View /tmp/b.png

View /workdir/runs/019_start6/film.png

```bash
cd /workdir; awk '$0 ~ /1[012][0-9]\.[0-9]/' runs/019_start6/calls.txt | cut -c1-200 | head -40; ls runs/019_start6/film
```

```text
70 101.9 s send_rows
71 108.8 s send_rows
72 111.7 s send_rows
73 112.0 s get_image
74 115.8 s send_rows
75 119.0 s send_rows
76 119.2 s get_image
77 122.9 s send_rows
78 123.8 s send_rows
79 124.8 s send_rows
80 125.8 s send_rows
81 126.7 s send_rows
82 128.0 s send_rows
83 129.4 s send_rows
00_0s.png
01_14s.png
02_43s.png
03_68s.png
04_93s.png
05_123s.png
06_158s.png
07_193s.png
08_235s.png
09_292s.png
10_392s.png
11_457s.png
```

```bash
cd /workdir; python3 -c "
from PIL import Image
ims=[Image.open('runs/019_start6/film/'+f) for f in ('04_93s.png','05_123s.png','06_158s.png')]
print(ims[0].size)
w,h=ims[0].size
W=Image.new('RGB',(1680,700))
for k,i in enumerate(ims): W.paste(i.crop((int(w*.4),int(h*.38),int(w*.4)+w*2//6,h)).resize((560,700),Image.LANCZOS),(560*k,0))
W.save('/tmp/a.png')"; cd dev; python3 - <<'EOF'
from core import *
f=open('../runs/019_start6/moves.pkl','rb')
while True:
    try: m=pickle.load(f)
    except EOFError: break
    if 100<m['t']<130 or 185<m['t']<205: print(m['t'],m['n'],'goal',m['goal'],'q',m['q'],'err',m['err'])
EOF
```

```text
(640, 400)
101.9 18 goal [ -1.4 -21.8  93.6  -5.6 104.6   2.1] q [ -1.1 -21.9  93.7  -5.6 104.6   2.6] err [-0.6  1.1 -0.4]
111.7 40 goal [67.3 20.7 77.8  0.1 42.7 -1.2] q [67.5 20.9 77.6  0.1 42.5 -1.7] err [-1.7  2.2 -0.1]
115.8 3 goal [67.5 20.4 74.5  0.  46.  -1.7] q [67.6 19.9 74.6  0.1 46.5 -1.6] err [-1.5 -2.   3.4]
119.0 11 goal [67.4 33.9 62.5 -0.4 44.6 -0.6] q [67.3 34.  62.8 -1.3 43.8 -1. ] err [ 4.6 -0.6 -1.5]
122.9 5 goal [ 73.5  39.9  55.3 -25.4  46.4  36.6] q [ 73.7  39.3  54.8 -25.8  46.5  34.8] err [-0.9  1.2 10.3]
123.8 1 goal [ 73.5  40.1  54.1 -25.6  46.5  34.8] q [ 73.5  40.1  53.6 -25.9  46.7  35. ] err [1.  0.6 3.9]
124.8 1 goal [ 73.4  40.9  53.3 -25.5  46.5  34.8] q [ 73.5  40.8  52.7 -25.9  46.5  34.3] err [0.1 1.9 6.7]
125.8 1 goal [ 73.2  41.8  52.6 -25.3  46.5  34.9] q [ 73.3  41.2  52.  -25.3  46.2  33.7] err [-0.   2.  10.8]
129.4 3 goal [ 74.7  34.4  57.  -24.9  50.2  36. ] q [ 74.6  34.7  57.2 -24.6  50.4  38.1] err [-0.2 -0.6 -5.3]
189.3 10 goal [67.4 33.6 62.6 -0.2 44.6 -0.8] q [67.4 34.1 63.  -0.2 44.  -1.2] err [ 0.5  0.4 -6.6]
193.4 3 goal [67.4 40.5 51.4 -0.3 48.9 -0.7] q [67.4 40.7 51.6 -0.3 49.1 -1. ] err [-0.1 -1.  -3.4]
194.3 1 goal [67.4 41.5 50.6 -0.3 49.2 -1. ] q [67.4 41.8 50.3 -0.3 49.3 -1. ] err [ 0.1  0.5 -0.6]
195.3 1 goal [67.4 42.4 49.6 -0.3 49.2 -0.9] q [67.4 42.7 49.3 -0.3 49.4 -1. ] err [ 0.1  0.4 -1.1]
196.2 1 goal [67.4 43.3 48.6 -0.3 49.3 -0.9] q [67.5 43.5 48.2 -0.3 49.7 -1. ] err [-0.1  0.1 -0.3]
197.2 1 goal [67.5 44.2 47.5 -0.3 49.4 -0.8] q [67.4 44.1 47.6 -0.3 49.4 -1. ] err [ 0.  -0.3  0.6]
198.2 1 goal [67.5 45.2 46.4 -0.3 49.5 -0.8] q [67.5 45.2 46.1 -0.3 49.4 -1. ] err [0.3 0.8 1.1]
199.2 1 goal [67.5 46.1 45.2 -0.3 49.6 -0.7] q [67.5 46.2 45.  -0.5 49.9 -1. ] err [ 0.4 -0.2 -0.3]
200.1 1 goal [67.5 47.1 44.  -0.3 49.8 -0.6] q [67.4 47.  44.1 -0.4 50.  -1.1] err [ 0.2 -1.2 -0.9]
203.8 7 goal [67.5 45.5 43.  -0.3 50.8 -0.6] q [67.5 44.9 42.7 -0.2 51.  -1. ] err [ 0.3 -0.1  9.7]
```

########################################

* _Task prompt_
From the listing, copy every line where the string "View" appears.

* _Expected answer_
View /tmp/b.png
View /workdir/runs/019_start6/film.png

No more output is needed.